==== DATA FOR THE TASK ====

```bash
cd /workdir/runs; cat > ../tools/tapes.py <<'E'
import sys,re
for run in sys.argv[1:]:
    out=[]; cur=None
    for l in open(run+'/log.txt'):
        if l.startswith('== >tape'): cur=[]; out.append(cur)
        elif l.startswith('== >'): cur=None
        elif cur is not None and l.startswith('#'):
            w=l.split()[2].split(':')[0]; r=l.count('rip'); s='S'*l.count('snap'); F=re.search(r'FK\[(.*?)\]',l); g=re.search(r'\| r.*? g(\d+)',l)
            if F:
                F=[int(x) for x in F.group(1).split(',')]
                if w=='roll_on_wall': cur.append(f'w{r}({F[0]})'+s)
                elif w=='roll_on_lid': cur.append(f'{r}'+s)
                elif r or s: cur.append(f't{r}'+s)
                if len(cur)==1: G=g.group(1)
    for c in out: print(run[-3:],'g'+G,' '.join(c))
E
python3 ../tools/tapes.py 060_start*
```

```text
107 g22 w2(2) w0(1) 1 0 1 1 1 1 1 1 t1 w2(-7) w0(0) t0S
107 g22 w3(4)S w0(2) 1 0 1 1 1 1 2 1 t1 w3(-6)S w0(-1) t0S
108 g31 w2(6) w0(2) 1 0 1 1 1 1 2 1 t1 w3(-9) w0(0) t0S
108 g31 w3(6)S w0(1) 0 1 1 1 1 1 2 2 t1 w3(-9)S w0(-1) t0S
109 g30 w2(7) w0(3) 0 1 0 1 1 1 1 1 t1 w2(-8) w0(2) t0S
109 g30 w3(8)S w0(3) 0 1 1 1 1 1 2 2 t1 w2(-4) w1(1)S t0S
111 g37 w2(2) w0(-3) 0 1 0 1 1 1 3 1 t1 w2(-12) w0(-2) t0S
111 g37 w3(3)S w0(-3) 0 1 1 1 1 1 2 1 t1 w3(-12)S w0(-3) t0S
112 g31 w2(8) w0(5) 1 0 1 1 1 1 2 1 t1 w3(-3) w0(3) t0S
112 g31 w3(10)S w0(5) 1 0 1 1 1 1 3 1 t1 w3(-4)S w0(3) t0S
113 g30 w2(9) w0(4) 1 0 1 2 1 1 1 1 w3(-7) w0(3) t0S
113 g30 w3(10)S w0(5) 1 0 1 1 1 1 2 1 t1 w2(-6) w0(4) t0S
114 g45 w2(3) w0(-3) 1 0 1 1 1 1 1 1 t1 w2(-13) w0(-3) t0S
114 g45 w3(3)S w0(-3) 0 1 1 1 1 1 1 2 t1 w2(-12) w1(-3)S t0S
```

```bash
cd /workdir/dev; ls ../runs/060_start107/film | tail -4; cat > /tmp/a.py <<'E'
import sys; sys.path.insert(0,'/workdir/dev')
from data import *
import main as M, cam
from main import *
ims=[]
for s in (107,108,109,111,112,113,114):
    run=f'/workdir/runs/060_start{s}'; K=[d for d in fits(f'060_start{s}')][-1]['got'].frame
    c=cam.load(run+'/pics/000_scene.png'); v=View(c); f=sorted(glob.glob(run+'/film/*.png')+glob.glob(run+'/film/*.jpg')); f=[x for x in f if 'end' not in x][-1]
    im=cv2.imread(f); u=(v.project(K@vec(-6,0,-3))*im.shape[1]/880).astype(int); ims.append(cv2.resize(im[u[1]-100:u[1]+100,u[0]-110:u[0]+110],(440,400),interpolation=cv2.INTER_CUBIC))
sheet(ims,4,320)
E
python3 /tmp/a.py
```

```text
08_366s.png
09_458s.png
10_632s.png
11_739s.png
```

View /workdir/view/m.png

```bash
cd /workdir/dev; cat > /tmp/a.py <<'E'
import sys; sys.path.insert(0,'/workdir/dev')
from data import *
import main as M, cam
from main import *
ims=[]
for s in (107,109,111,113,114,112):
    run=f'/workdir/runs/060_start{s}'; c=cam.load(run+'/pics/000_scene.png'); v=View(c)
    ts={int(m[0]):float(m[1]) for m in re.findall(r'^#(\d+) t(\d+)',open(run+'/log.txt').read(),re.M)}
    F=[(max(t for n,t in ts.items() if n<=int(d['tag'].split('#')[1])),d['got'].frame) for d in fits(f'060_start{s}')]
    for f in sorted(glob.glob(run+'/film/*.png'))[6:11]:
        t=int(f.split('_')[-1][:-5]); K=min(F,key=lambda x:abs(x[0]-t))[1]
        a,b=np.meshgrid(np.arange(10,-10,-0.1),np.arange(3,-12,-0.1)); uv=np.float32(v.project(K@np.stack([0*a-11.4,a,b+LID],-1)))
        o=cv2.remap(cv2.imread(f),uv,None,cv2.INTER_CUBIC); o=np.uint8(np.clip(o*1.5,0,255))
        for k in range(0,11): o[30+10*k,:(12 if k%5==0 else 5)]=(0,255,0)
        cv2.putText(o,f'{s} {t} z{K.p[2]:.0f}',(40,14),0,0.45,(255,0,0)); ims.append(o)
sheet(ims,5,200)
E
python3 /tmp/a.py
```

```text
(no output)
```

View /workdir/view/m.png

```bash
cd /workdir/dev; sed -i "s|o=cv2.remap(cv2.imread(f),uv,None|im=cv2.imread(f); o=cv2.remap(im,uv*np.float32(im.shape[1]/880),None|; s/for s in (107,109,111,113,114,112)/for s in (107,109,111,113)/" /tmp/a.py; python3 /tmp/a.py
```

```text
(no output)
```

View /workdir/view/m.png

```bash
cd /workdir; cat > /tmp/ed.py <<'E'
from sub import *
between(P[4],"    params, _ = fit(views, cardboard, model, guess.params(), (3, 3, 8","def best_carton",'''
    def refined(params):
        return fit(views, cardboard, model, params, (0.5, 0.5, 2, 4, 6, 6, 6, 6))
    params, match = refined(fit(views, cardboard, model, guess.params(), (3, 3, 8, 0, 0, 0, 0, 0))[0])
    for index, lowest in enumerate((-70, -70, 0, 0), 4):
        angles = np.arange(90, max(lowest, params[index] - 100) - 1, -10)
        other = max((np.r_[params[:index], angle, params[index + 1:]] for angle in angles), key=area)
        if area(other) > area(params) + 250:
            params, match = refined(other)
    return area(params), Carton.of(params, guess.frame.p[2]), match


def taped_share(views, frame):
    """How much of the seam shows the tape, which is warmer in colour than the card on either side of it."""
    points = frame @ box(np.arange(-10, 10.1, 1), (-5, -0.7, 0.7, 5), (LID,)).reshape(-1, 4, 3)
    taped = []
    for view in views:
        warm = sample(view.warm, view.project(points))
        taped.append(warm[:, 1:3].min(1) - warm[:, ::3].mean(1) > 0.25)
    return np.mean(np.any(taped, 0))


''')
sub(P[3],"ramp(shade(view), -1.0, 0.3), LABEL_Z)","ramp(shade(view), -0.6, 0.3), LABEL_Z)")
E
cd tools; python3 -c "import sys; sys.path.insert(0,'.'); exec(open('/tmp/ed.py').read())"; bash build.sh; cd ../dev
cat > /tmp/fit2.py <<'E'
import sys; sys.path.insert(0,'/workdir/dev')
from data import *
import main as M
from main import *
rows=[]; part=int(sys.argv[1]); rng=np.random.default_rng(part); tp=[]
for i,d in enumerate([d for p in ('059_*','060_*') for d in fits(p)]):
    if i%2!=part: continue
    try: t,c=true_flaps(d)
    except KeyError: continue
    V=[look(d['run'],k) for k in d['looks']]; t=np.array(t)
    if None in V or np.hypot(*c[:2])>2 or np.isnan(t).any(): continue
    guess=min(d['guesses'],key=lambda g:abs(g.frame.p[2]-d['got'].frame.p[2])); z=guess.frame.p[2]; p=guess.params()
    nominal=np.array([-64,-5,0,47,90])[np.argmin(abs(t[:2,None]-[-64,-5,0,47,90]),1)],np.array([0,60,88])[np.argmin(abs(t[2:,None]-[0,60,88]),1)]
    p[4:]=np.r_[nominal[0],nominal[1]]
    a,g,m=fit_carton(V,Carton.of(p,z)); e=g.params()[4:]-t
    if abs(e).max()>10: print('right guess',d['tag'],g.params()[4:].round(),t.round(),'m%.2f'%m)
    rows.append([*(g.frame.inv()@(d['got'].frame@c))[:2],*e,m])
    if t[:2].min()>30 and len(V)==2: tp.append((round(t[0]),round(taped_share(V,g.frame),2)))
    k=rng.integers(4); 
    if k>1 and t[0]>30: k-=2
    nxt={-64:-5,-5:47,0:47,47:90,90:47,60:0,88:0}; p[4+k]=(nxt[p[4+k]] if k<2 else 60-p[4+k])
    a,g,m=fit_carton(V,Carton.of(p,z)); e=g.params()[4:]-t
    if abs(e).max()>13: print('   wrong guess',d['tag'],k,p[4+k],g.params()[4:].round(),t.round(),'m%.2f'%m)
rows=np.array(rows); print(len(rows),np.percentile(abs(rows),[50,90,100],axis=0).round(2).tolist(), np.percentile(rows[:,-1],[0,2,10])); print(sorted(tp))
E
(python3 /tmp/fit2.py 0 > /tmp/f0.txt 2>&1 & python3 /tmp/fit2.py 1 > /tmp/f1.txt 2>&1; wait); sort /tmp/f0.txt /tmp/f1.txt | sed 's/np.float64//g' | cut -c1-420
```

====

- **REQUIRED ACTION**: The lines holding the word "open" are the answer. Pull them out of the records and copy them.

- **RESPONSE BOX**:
    for l in open(run+'/log.txt'):
    ts={int(m[0]):float(m[1]) for m in re.findall(r'^#(\d+) t(\d+)',open(run+'/log.txt').read(),re.M)}
cd tools; python3 -c "import sys; sys.path.insert(0,'.'); exec(open('/tmp/ed.py').read())"; bash build.sh; cd ../dev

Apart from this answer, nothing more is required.